Even more Laetoli prints - but different!



Just five years ago, I was writing about a new set of tracks discovered at the famed Laetoli site in Tanzania.  Now there's even more news from Laetoli, and this time, it's different.  Old tracks discovered back in the 1970s and then neglected when the much more famous trackways were uncovered at a nearby site have now been subjected to scientific scrutiny.  This re-discovery and new examination appeared in Nature yesterday (and yay, it's open access!).

The paper by McNutt and colleagues describes the original discovery and uncertainty about the prints.  It was definitely a track of five prints at a place designated Site A, and it was definitely from a mammal walking upright on two legs.  But the two best prints revealed a really wide foot that could have been from a bear.  When attention shifted to the more famous tracks nearby at Site G, Site A was ignored.

McNutt and colleagues found the tracks following the original site descriptions from published reports, and they cleaned, photographed, and scanned the prints.  Then they compared the prints to prints left by people, chimpanzees, and bears walking upright.  The prints don't really match bears, but they're definitely not a perfect match to human prints either.


Compared to the tracks at Site G, the ones from Site A are relatively shorter and wider, and the toes seem more splayed.  The weirdest part is that the creature that left these tracks cross-stepped.  That is, as they walked they put each foot across the other to step forward.  That's not how anyone usually walks, except maybe runway models.  So these tracks are very peculiar, and not like anything else we've seen in the fossil record.
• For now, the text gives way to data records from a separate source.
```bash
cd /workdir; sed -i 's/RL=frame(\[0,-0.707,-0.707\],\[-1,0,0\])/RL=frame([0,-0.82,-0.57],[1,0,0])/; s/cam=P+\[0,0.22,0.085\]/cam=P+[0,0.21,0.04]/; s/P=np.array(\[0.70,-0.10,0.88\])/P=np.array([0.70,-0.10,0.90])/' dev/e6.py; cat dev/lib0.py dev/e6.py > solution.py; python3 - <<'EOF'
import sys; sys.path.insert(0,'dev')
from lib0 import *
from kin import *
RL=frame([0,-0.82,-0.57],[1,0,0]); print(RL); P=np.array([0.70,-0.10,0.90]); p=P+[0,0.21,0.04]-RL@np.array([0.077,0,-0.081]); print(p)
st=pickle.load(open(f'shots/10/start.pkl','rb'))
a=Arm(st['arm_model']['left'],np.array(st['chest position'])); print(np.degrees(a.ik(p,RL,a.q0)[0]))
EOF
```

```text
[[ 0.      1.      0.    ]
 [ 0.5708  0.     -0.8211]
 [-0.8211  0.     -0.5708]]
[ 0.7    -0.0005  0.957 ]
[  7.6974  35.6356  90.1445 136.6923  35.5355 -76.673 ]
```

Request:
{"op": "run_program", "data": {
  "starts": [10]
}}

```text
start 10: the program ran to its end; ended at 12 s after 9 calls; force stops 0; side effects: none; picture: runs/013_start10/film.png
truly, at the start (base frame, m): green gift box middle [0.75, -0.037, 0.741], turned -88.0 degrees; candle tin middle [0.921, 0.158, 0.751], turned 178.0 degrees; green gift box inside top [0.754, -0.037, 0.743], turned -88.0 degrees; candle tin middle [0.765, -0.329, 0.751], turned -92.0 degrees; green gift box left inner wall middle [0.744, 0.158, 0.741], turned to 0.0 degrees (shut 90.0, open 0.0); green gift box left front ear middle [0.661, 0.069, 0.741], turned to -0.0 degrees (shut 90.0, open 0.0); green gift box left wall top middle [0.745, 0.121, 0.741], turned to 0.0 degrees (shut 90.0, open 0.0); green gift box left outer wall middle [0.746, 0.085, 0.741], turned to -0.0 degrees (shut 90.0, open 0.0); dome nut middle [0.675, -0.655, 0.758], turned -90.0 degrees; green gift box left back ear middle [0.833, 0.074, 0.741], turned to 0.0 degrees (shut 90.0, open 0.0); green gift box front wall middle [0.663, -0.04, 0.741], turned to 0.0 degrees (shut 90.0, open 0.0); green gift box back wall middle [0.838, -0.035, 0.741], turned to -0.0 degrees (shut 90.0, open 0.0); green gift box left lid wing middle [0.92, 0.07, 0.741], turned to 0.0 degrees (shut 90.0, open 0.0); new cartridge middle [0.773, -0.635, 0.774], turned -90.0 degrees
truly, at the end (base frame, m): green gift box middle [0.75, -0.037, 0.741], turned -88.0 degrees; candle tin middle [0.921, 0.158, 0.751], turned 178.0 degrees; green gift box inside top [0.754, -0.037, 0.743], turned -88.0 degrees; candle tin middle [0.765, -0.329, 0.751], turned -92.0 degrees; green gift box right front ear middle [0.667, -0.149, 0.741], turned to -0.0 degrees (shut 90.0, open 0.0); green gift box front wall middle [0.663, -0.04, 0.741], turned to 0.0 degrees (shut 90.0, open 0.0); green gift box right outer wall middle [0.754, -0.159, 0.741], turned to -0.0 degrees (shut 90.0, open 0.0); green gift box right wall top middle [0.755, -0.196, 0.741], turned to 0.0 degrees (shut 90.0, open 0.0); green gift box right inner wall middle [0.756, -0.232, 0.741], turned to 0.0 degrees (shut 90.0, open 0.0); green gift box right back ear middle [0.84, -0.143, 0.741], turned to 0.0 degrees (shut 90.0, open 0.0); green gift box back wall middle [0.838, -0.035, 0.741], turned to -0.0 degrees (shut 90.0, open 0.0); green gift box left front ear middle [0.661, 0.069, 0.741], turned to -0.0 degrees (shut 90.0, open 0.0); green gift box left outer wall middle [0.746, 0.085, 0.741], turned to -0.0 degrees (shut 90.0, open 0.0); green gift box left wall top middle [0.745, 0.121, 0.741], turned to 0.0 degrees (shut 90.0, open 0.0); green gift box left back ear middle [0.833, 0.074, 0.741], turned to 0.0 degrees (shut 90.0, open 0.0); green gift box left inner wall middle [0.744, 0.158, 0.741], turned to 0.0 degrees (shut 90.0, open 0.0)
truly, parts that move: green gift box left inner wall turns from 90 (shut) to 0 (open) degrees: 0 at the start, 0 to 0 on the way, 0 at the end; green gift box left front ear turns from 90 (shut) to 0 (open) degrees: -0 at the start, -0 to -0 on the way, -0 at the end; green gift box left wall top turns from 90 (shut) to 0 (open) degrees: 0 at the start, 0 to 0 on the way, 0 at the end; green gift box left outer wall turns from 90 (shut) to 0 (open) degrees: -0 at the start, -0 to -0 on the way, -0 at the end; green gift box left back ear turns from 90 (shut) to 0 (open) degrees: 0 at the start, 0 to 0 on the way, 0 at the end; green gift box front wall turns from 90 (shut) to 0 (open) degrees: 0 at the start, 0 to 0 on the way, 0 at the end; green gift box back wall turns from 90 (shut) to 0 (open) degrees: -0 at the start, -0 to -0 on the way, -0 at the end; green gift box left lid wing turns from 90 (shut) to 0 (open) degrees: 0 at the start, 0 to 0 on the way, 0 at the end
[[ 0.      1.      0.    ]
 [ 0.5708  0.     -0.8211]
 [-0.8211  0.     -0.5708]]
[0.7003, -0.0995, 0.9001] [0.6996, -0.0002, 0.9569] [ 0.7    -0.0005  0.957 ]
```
Now we know that the creatures in this part of Africa were diverse.  This is east Africa, where the remains of Australopithecus afarensis (Lucy), Au. anamensis, and Paranthropus are found.  I suspect the dates for the Paranthropus fossils are too young to be considered for the maker of these tracks (even though they could easily have been around and not leaving fossils).  Foot fossils of Au. afarensis don't match these new tracks.  Au. anamensis seems like the best candidate so far, at least among the creatures that we know about, but it could easily be something we haven't discovered yet.

What I really want to know is whether it cross-stepped as a matter of habit or if this individual was just being weird.

Whatever the case, remember everyone that amazing discoveries might be just outside your door.  Keep your eyes open to the wonders of God's creation!

McNutt et al. 2021. Footprint evidence of early hominin locomotor diversity at Laetoli, Tanzania. Nature DOI 10.1038/s41586-021-04187-7.